The Bridge design is basically sound and boost arc to overcome gap or fluid pressure rise in breakdown voltage is a bonus. The higher voltage guarantees triggering of the power arc that follows and does not need to be high current, it can be milliamps compared to Amps of the low voltage . Each discharge energy pulse is directly related to the CV^2, so it would be useful to have a linear control proportional to V^2 with ranges controlled by switchable C values for different metals, where the energy is measured in Joules or Watt-seconds. Now both the Cap and arc will have low ESR and it is recommended to have the Cap ESR much lower than the Arc unless there is a reason to limit current with lossy ESR, but preferable series inductance and pulse width can control current better with lower loss.

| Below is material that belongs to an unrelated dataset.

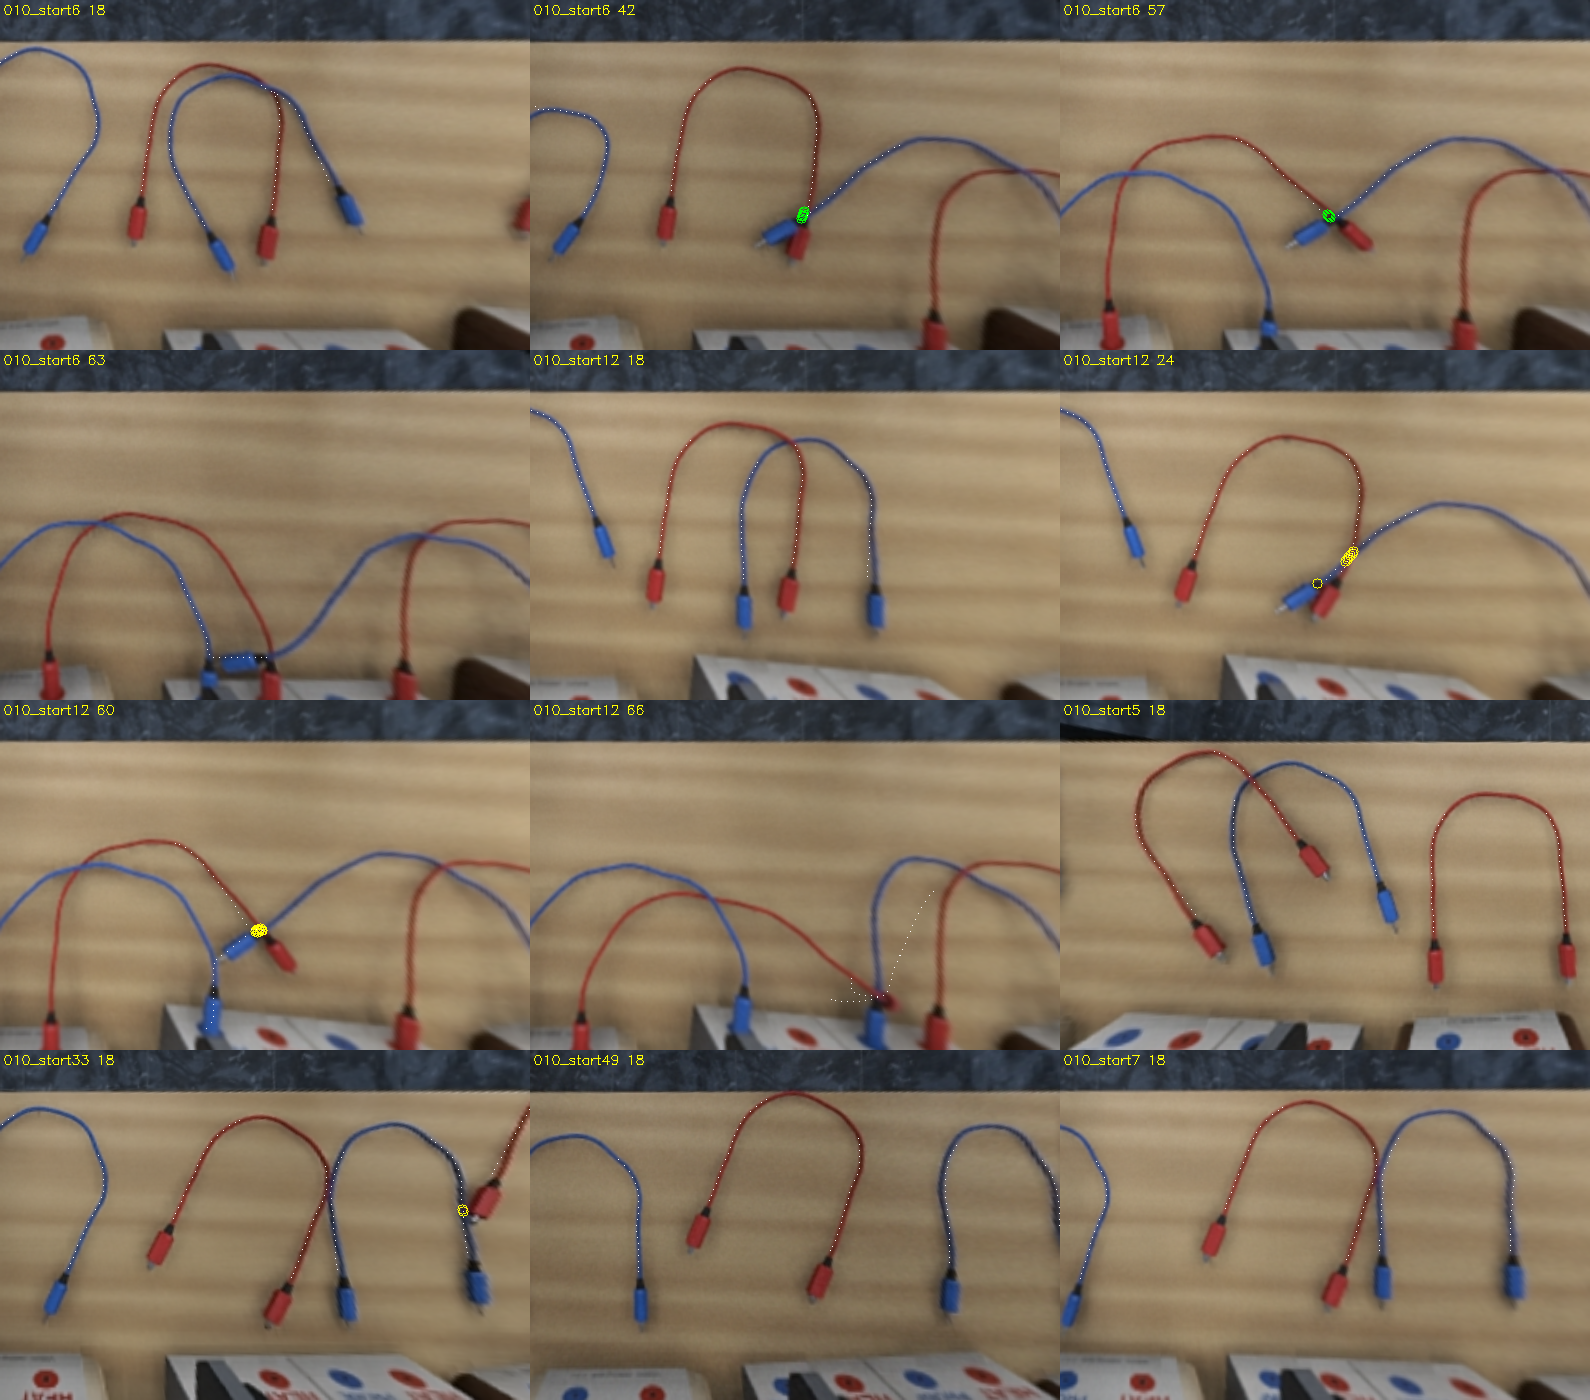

I don't have any EDM experience, but it wouldn't take me long to get up to speed. ( although I have diffusion bonding experience for bonding tubes with radial diffusion bonding up 100kA which is more difficult as the diffusion weld goes around the circumference, the welded resistance naturally drops so more power must rise rapidly from start to finish around the circumference of the tubes joined to maintain constant arc temperature.. ( Zirc. shim for Monel Steel tubing for Nuclear reactors, circa '79)
Perhaps with your practical experience ,we can put together a general design spec in a table of values, from which I could generate a feasible design.
1) Joule range; Arc trigger voltage
2) Pulse width range;
2a) cutoff criteria (Joules or Amps, threshold )
3) Pulse Interval range;
4) Materials: brass, steel , alum , copper, SS , tool steel, molyb. etc. variations...
5) EDM methods; RAM, Small Hole, Wire
6) Fluid types;
7) Fluid pressure ;
8) Electrode material, shape , diameter:
9) Electrode Fluid tube design; single hollow tube, tri-tube in 1
10) ??
This may exist already in a concise EDM manual, but items 4+ affect items 1~3 which I can easily design, once defined.
Most of challenges are in the magnetics as in Welders etc and a non-saturated core is critical, which may be a large gapped core, or non-ferrous core
I would choose battery power with a charger to avoid the line pulse currents that will be 10x the average current of a standard line bridge rectifier with 10% ripple.
When I get a chance, I'll read Anadian's thesis.